2016 Fiscal Year Research-status Report
タクシー規制緩和の評価とこれからの規制政策に向けた理論・実証研究
Project/Area Number |
26380329
|
Research Institution | Meiji Gakuin University |
Principal Investigator |
斉藤 都美 明治学院大学, 経済学部, 准教授 (00376964)
|
Project Period (FY) |
2014-04-01 – 2018-03-31
|
Keywords | 事故外部性 |
Outline of Annual Research Achievements |
自動車走行に伴う事故外部性、すなわち追加的な走行に応じて発生する私的限界費用と社会的限界費用とのズレをいかにして内部化すべきか検討した。
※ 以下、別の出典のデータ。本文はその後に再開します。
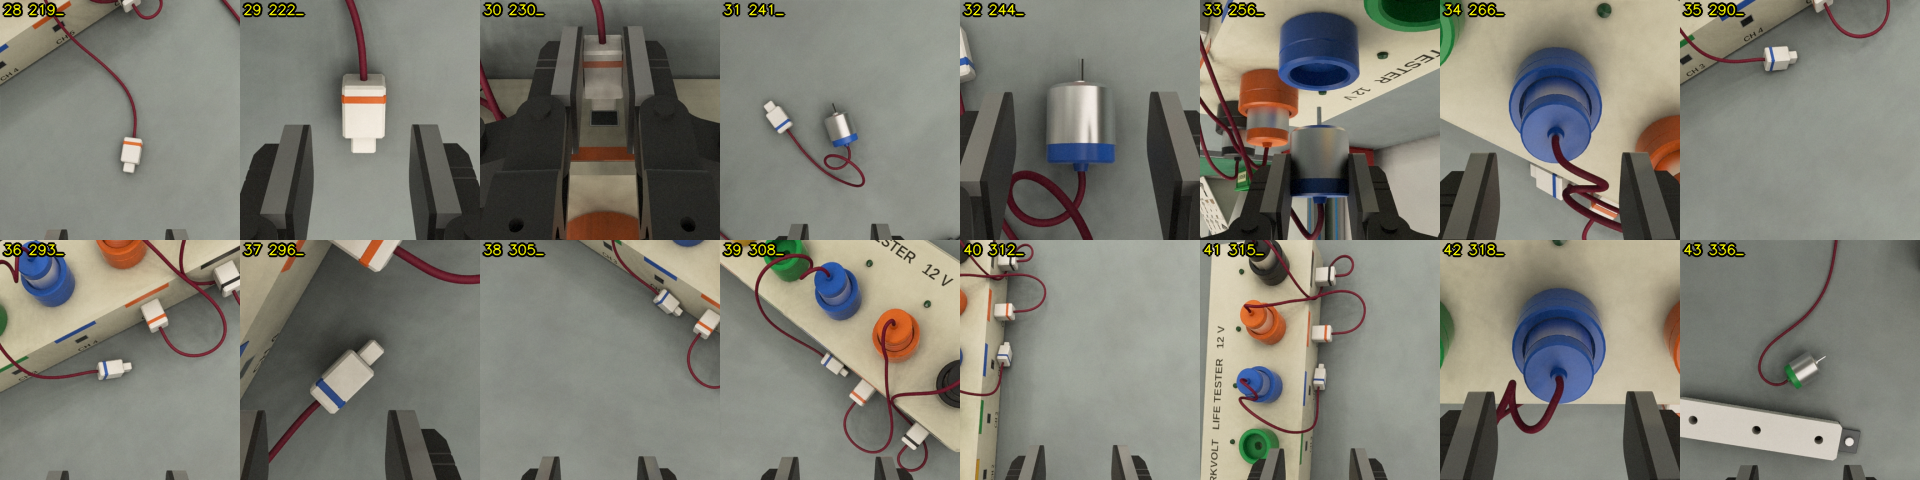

日本の現行制度では、追加的走行に伴う費用負担はガソリン代のみという意味で、ガソリン税が外部性を一部内部化する役割を担っている。だがガソリン税は燃費が良い車ほど負担が軽くなり、安全運転度などの異質性が反映されないという意味で、公平でも効率的でもない。欧米では代替的な課税方法として、保険料に走行距離が反映された自動車保険(pay as you drive auto insurance: PAYD)に課税する政策が提案されている。この政策の利点は、運転者の異質性を考慮した課税が可能であること、また保険会社がすでに過去の事故歴などから運転者の異質性を反映した保険料を設定しているため、実行可能な政策だということにある。本研究では、日本で仮にPAYD自動車保険が普及し、それに課税した場合にどの程度事故が削減されるか、都道府県データを使って実証的に分析した。その結果、年間平均走行距離が最も長い愛知県では23.3%走行距離が削減されることが望ましいが、ガソリン税では19.6%の削減にとどまること、また年間平均走行距離が最も短い鳥取県では本来17.6%の走行距離削減が望ましいが、ガソリン税の場合は19.6%と過大に年間走行距離が削減されてしまうことになることなどがわかった。この結果は「自動車保険への課税による事故外部性の内部化について」明治学院大学『経済研究』152号、2016年7月にまとめられている。
|
Current Status of Research Progress |
Current Status of Research Progress
2: Research has progressed on the whole more than it was originally planned.
Reason
自動車走行による事故外部性の内部化をどのように行うべきかを検討することは、本研究課題の柱の一つであった。この分析を終わらせ、論文にまとめたことで当面の目標は達成されたため、おおむね順調に進展していると考えている。 だが次の課題も残されている。タクシー市場は、Uberの参入の影響を無視して規制のあり方を考えることが困難になっている。だが現状ではUberは国内のごく一部の地域で営業しているにとどまり、実証的に検討するためのデータも存在しないため、今後も継続的な研究が必要である。
|
Strategy for Future Research Activity |
Uberの参入に伴って発生する論点を明確にすることが当面の目標である。Uberの登場はこれまでのタクシー市場の議論の前提を大きく変える出来事であった。たとえばタクシーサービスは目の前に来たタクシーに乗るしかないため、価格競争や品質競争が不可能だとされてきたが、スマホで事前に料金検索ができ、運転手の評価システムを導入したUberはその両方を可能にした。このようにUberは既存事業者と根本的に異なる特徴を持つが、経済学的に何をどのように検討したらよいかについて、十分に議論が整理されているとは言えない状況にある。そこでまずは欧米の事例も参考にしつつ、議論を整理して論点を明確にすることが目標である。
|
Causes of Carryover |
国際学会への参加を予定していたが、学内業務により参加できなかったため、予定よりも旅費支出が小さくなった。
|
Expenditure Plan for Carryover Budget |
研究の進捗状況に合わせ、物品の購入や旅費の支出を行う。